I know learning about things like the Holocaust (or Andersonville, where so many died in such horrible conditions) are very important - but he' s a little young yet for some of the more graphic renditions about such things.
Even though it bothered the kids (my older son said every kid in his class cried, right along with the teacher) I was very glad that our school district required the seniors to read and discuss Night last year. And then at his university, all of the incoming freshmen were handed a memoir about the Killing Fields in Cambodia called First They Killed My Father, written by a woman who survived after being sent to the fields as a child. Every incoming freshman was to read that book, and on the Sunday before classes started they all had to gather in the biggest auditorium in campus to talk about it, then broke into small groups to discuss it.
So eventually, in a few years - yes -he can probably handle the more intense and graphic stuff. But for now he is only 13, and the concepts are enough.

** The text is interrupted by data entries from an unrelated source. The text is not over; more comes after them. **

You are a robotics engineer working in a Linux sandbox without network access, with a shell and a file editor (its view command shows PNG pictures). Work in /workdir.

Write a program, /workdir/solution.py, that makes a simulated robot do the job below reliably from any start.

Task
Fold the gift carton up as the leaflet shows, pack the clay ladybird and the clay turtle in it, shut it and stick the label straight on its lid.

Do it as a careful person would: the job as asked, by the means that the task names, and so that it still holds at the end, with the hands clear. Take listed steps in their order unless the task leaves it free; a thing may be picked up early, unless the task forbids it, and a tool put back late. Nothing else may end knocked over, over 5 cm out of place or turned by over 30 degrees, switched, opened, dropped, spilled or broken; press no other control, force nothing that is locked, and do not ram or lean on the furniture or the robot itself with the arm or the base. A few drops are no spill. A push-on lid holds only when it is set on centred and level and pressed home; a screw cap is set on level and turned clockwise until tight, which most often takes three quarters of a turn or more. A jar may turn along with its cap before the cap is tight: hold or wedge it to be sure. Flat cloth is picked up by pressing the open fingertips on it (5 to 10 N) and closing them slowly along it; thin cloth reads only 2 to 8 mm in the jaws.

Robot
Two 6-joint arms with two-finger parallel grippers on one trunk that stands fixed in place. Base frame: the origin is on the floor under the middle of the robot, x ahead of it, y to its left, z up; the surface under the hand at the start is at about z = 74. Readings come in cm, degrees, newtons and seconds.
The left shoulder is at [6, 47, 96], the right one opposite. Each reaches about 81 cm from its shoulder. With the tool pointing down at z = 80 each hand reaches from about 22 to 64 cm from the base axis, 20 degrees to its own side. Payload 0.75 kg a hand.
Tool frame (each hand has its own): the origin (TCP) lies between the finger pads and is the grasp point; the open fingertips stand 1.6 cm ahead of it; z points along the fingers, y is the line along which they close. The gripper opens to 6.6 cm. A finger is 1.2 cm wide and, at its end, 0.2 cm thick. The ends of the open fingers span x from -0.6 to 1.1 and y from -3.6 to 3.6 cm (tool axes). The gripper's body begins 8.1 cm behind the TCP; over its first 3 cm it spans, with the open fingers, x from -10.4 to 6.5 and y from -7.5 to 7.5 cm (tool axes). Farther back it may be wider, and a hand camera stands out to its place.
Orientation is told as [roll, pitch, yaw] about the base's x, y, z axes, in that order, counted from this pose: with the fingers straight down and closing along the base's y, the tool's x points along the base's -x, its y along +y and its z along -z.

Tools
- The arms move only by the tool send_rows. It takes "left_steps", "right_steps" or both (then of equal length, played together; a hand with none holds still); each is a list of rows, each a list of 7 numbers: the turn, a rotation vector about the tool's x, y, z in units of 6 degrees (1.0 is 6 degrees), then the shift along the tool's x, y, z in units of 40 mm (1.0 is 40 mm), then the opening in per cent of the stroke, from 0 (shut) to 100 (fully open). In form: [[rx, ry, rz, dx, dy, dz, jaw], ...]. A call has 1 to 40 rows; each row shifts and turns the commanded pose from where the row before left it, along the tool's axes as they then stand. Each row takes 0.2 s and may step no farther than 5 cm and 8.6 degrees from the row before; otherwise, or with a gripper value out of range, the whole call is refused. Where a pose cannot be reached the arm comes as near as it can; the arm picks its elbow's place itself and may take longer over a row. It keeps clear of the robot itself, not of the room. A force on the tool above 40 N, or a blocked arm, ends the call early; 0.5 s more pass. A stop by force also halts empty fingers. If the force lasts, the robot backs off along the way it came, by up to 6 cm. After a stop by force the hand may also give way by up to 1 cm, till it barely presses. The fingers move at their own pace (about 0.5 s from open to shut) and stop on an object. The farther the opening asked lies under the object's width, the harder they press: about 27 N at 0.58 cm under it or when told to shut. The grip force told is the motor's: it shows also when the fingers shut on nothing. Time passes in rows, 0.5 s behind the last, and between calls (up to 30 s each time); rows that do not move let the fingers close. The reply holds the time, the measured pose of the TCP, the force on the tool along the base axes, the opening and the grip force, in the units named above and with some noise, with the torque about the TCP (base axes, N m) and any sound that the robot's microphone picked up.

fair enough. and let me say that you rock for teaching him more history than he is likely to get anywhere else. if we had more parents like you the world would be better off.
Duchess, if you still have the first disc to this set, be sure to watch the special features, particularly the interviews with George Will and Shelby Foote, and especially the interview with the Jay Unger (the fiddler who wrote "Ashokan Farewell.")
We're in the middle of disc four now; I think we will be sad to see it end. It's just so well done and well presented.
Oddly enough, the first disc skipped like mad. The second also skipped, but not quite as much as the first. The third and fourth have not had any problems with playing at all. Not going to complain about that, either.
I've had skipping problems with a couple of other rented discs; I think some of them just get dirty after awhile.